WASHINGTON - After being mesmerized by the slow and pretty leaf drop of autumn, we wake up after Thanksgiving to the reality of the naked garden. The cherry tree that screened the back alley or the trash cans is now an armature of branches and twigs and will stay that way until the buds pop in early April. The winter landscape is open and presents views we'd rather not have.
The urge, often followed, is to stick in evergreens, though it is worth noting that you pay a price for the excessive use of evergreens. Individual plants can have a morose and dark density to them, and collectively they can form a garden that is unchanging and thus dulled.
Another problem is scale. The world is full of yards with ill-chosen evergreens that have crowded out their spaces. This is because their owners were impatient, seeking immediate screening, and so chose plants that are big-boned and fast-growing. The Leyland cypress, which can look handsome if not magnificent in a park setting, has become, famously, the Godzilla of gardening. Five together work as an effective hedge for three or four years, and then, growing at three feet a year, they become tyrannical in their reach.
Before the advent of the Leyland cypress, people used the eastern white pine as the screening conifer of choice. The plants would go in looking like fluffy Christmas trees but, amazingly, didn't stay like that. They would grow tall and shed their lower branches in the process, ruining the screening effect. The first settlers to America found ancient white pines in vast old-growth forests that were 150 feet tall, but with the lower 80 feet of trunk branchless. That image is not in the eye of the hasty homeowner.

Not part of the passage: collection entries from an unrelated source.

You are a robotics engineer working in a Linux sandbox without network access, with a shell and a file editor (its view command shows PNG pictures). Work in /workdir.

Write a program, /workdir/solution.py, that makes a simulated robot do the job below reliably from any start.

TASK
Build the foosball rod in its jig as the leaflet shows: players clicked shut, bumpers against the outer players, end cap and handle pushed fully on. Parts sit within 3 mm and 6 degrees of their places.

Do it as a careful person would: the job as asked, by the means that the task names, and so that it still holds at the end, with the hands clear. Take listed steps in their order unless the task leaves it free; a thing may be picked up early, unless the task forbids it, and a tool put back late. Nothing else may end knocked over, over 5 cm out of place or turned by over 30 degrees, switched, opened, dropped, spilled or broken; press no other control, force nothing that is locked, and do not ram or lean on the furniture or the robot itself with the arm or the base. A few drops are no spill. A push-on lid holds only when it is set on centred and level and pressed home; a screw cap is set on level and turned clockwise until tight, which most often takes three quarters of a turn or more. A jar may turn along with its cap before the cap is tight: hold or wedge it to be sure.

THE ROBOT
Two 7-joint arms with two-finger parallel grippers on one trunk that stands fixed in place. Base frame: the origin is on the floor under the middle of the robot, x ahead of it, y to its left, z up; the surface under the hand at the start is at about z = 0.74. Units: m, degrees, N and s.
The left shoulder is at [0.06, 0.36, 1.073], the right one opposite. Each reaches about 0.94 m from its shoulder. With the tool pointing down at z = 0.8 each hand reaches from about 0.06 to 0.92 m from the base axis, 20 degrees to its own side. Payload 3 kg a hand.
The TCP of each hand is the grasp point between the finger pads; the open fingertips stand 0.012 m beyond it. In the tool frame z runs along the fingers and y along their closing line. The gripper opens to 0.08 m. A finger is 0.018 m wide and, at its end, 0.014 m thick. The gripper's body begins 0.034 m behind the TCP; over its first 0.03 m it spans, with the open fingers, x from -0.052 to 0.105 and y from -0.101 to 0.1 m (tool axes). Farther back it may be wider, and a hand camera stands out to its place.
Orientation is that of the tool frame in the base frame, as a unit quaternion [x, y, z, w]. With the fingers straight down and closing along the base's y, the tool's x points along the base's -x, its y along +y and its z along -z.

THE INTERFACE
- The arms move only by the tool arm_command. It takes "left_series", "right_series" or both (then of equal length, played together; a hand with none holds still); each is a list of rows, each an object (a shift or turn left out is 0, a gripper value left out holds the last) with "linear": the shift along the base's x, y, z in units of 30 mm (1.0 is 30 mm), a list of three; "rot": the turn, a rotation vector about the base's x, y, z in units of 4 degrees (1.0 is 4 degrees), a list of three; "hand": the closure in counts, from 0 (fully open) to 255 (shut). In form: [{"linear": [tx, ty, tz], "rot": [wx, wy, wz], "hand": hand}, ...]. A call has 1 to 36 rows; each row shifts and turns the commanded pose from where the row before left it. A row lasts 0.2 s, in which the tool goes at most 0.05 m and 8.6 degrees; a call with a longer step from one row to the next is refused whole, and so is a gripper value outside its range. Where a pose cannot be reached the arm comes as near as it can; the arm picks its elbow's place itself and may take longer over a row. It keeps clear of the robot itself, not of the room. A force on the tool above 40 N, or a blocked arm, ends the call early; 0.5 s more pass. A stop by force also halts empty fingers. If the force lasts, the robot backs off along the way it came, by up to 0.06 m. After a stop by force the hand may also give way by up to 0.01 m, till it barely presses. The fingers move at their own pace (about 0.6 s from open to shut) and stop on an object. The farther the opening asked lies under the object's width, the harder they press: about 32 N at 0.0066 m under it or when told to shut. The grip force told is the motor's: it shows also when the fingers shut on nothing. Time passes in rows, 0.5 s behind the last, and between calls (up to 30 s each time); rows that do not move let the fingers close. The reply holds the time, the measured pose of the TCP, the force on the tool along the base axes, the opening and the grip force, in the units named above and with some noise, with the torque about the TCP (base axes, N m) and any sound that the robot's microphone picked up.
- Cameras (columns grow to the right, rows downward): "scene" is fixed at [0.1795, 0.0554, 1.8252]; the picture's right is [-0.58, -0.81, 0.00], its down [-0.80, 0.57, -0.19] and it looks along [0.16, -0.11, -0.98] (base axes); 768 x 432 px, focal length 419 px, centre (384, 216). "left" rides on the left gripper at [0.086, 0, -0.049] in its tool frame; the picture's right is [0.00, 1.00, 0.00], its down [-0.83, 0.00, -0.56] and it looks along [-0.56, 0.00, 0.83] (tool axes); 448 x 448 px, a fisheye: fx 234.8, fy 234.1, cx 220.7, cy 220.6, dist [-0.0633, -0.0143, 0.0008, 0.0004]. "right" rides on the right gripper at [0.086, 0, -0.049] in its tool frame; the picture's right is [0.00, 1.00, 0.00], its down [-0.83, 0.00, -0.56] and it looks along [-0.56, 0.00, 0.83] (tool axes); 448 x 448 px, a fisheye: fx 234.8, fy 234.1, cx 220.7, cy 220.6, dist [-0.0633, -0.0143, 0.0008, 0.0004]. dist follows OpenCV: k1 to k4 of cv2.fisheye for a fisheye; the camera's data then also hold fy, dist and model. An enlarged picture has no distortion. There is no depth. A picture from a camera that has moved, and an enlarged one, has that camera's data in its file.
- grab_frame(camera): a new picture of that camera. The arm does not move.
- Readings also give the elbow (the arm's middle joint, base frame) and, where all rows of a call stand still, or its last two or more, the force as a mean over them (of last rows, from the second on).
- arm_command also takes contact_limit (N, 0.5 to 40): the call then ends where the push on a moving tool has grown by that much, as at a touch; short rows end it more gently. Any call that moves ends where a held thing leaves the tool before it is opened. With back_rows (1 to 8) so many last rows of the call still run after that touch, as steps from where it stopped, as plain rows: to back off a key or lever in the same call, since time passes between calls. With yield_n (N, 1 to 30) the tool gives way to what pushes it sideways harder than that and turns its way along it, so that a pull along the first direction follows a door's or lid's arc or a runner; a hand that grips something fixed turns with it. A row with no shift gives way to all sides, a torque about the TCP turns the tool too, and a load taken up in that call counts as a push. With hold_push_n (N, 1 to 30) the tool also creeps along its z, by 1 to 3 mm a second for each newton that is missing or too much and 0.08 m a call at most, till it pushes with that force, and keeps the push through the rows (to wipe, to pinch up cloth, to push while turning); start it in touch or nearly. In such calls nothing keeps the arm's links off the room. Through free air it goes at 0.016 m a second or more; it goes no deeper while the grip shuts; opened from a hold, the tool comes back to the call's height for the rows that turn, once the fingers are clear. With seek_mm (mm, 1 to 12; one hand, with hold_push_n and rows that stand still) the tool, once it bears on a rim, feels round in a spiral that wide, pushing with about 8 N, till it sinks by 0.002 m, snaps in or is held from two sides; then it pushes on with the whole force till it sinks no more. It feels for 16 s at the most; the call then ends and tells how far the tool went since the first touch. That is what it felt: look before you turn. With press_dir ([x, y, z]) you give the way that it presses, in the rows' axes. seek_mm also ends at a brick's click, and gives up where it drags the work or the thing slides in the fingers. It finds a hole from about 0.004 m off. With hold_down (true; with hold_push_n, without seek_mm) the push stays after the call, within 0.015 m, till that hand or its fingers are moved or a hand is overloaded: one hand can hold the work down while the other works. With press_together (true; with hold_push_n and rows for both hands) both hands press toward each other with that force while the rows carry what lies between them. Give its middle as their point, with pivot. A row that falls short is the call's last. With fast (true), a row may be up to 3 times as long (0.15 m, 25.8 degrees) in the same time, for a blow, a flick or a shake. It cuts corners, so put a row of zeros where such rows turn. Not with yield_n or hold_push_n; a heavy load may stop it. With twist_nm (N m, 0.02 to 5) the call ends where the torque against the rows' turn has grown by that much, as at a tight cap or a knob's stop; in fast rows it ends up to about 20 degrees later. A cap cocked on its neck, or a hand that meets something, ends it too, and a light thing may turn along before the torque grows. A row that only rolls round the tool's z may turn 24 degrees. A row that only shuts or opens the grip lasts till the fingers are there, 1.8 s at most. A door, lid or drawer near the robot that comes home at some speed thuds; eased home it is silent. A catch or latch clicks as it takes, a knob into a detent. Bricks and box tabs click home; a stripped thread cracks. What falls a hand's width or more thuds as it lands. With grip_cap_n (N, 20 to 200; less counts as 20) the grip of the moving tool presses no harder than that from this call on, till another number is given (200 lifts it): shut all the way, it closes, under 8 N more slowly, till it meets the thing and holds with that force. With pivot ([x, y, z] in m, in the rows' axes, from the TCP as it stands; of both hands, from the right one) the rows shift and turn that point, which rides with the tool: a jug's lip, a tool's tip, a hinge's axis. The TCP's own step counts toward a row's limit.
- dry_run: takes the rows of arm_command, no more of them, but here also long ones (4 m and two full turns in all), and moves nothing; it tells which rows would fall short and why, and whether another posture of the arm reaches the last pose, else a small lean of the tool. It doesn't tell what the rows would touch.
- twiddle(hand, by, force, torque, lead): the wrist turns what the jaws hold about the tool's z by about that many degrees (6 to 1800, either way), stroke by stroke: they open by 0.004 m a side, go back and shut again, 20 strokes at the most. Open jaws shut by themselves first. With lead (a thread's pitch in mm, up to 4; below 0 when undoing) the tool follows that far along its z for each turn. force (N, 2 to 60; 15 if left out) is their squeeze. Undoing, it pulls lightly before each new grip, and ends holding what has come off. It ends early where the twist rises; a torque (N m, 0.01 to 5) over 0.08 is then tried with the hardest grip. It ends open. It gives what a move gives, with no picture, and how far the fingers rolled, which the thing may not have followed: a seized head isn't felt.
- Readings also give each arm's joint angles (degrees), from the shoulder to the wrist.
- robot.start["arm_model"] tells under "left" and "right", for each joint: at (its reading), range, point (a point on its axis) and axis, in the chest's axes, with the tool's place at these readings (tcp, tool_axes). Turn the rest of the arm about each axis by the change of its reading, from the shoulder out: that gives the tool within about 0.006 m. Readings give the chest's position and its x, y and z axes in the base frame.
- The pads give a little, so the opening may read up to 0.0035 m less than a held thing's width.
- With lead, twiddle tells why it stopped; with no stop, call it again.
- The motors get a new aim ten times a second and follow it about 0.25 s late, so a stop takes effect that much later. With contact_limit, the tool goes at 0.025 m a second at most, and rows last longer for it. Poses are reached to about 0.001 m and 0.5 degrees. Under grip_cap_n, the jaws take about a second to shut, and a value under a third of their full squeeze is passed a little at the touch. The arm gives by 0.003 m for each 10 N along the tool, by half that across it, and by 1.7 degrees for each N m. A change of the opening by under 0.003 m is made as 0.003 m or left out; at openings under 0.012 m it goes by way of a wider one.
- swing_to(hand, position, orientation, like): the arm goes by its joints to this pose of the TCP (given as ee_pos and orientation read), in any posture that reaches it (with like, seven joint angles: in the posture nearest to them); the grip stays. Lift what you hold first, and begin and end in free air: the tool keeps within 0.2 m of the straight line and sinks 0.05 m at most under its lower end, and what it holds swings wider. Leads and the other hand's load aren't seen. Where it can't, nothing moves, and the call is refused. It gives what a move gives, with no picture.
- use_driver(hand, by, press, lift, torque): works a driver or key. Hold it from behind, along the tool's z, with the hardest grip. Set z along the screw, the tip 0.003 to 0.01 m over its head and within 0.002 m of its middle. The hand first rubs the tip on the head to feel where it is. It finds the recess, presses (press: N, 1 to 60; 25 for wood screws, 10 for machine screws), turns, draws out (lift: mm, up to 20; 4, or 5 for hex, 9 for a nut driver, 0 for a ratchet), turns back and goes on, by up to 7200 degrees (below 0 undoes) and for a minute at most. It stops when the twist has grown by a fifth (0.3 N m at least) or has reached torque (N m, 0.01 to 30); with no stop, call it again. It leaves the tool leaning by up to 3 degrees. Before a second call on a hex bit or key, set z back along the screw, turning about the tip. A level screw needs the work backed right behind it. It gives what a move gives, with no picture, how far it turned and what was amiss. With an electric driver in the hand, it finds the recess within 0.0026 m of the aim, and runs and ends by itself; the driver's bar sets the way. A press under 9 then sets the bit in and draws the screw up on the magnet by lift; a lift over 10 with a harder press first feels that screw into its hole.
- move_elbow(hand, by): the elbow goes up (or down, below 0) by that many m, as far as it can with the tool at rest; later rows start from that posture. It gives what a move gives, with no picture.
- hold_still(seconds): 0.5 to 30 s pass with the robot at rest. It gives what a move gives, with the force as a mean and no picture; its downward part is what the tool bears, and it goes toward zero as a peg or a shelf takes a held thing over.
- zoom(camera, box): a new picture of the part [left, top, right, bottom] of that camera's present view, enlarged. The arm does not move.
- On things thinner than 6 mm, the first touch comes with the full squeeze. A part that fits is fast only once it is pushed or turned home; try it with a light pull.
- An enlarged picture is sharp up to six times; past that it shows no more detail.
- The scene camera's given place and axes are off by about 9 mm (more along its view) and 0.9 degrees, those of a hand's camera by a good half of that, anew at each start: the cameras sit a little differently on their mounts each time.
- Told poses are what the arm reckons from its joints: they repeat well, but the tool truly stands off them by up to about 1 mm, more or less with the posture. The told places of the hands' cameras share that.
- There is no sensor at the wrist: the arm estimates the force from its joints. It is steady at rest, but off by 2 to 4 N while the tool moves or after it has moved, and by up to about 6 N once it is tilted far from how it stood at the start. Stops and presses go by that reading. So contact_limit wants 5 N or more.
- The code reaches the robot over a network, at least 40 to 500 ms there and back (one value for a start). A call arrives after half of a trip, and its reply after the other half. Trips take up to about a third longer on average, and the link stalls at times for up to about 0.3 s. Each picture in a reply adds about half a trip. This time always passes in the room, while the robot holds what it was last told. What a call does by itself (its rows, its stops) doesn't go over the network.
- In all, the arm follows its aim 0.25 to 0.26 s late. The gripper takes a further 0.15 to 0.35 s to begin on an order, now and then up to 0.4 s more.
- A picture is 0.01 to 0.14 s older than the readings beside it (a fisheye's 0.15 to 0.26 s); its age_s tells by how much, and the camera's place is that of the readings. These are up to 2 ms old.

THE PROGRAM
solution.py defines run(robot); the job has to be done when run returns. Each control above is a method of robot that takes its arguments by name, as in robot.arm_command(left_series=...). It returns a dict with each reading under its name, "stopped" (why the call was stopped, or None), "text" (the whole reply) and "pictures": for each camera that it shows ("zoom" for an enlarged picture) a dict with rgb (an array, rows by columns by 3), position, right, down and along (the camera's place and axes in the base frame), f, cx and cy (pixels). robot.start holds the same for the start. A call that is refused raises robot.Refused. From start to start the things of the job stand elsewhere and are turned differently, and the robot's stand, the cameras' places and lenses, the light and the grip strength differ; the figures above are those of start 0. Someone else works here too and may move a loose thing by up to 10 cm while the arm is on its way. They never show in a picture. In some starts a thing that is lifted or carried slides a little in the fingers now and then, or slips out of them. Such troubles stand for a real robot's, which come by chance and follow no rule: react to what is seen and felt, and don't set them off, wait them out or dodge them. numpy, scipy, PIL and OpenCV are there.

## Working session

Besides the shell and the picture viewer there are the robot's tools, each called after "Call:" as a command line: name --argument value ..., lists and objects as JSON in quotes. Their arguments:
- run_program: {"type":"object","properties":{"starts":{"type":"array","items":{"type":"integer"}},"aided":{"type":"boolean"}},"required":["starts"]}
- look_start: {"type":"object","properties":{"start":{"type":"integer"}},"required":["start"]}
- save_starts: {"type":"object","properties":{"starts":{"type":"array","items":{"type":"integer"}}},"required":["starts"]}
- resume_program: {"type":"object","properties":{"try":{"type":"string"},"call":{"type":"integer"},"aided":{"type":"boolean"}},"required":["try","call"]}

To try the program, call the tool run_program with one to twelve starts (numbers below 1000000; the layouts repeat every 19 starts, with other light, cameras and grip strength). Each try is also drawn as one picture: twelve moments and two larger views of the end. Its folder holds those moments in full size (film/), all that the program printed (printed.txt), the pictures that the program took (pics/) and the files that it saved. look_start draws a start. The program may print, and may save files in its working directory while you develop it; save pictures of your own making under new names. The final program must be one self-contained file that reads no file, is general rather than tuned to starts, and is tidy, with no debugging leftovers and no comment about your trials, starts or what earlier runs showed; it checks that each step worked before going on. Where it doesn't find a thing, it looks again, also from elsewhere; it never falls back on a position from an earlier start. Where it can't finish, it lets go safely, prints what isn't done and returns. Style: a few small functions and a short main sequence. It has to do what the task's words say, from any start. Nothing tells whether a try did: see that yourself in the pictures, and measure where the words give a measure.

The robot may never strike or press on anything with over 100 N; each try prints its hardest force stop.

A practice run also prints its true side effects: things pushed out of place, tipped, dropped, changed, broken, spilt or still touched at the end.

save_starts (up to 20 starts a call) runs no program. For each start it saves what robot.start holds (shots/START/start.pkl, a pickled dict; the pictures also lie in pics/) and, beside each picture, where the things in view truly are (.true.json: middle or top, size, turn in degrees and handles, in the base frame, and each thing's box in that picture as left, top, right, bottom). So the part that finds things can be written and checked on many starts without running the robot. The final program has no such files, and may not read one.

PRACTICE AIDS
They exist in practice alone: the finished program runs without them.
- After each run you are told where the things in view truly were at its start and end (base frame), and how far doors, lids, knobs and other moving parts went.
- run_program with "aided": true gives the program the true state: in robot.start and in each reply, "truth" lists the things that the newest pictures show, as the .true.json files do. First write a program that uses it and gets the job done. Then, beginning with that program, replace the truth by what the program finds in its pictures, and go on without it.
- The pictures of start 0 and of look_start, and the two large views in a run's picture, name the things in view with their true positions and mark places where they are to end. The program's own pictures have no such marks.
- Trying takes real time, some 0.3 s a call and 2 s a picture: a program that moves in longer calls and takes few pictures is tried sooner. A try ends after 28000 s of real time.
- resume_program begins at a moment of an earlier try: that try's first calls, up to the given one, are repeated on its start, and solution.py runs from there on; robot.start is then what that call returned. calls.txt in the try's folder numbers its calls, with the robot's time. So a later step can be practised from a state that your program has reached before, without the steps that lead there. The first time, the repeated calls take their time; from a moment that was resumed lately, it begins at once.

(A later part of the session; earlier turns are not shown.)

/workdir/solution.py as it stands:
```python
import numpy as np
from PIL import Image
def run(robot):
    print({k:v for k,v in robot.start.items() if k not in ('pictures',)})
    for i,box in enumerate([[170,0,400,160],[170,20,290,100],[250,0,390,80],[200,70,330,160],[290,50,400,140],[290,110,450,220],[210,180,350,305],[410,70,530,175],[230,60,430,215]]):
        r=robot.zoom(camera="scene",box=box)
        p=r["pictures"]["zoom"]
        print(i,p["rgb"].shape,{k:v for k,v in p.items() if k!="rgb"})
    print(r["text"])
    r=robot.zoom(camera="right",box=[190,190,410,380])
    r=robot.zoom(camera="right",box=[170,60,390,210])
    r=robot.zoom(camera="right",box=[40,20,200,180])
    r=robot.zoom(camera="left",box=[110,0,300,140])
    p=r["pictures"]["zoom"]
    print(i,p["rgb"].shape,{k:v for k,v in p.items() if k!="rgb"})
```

If you do have room for a big tree, a place where it will be allowed an unencumbered spread of 20 feet, my advice is to forgo Leyland cypress, white pine, blue spruce and Norway spruce, and go for a Japanese cedar (Cryptomeria japonica), which, when happy, will grow to 30 feet tall in 15 years, forming a pyramidal conifer with lovely finely textured foliage. Yoshino is a variety that keeps its green coloration in winter. The more enriched the soil, the less it will suffer from spider mites, which is the rule for a lot of conifers.
Alternatively, I would plant the underused Himalayan pine (Pinus wallichiana). The needles are long and soft, gray-green in color and arrayed in hanging plumes. The tree has a lot of presence. Both the pine and the cedar keep their lower branches, avoiding the problem with the white pine.
If you need an evergreen in a smaller space, say 10 feet across, you have many choices beyond the common arborvitae or American holly. I have long advised people to plant either the Serbian or Oriental spruce. They are both slow-growing and finely textured, making them perfect for tighter spots. The Serbian spruce (Picea omorika) has needles that are dark green above but blue-white beneath, giving an interesting two-toned effect. The Oriental spruce (Picea orientalis), has short, stubby, dark green needles, giving the tree an uncommonly fine texture.
The incense cedar is another conifer deserving more use. Quite columnar, it fits into tight spaces but grows tall. Like the Yoshino cedar, it holds its green hue in winter. Its botanic name is Calocedrus decurrens.
Not all screening plants need to be evergreens. If you buy into the notion that the garden is off-limits in winter (I don't; mild winter days provide some of the best times for tackling projects), you might accept that there is less need for privacy and go for deciduous plants. Although it is used a lot, I'm a big fan of the upright European hornbeam, which is now turning a golden color in advance of leaf drop. With age, it will get to 20 feet and maybe 10 across, but it takes pruning well and can be turned into a hedge proper. The winter tracery of its gray trunk and branches is attractive and the outline perfectly symmetric, always a selling point.